Непривычная и мерзкая смесь впечатлений: жгучий стыд за одно то, что лежал перед ним обнажённым и обессиленным, и злость потому, что именно Шервуд — тому причина.
— Пошёл к черту, — тихо прошептал он, и вздрогнул от ощущения, как на его плечи легла теплая плотная ткань.
Шервуд снял пиджак, накидывая на плечи мальчишки, и, подняв его с пола, устремился к выходу. От его близости гадко и дышать нечем, но единственное, на что Кэссиди был способен сейчас — зажмуриться и не смотреть, отворачиваясь.
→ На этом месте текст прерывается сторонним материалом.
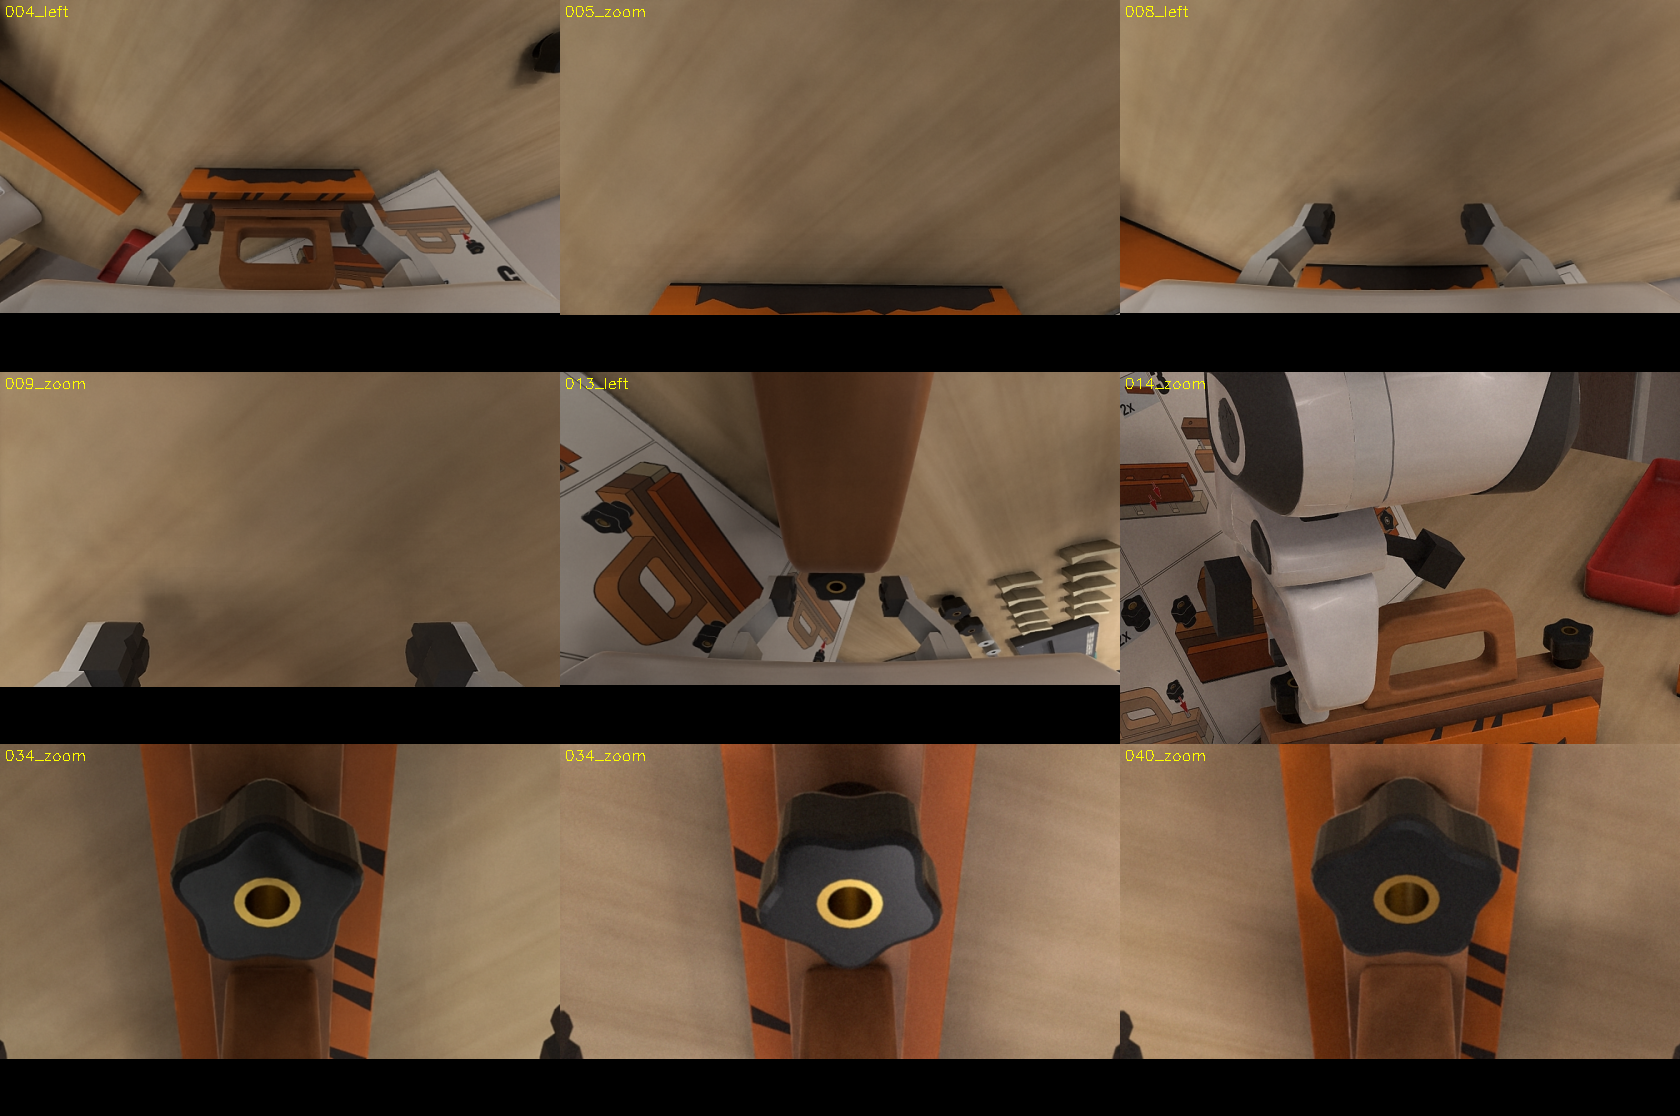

Ещё совсем недавно он не мог бы позволить любому озабоченному ублюдку даже прикоснуться к себе, а сейчас он почти податливо прислонился головой к плечу альфы, несущего его вверх по лестнице. В самом деле, эта голова нестерпимо раскалывалась, а тело казалось тяжелым и невесомым одновременно. Зато боль в нём ощущалась прежде всего.
Кэссиди не сразу осознал, что оказался на мягком матрасе, что поверх совершенно замёрзшего тела легло тяжелое согревающее одеяло, под которым можно свернуться и создать иллюзию, что спрятался. Кажется, он так и сделал, а Шервуд присел рядом, на край. Сознание пыталось вновь уйти в спасительное небытие, но близость альфы не позволяла, держа в напряжении до последнего, даже, когда предметы вокруг стали причудливым образом расплываться. Руку Джеральда, прошедшуюся по волосам, мальчик ощущал остро до весьма жалкой попытки зарыться лицом в подушку и спрятаться.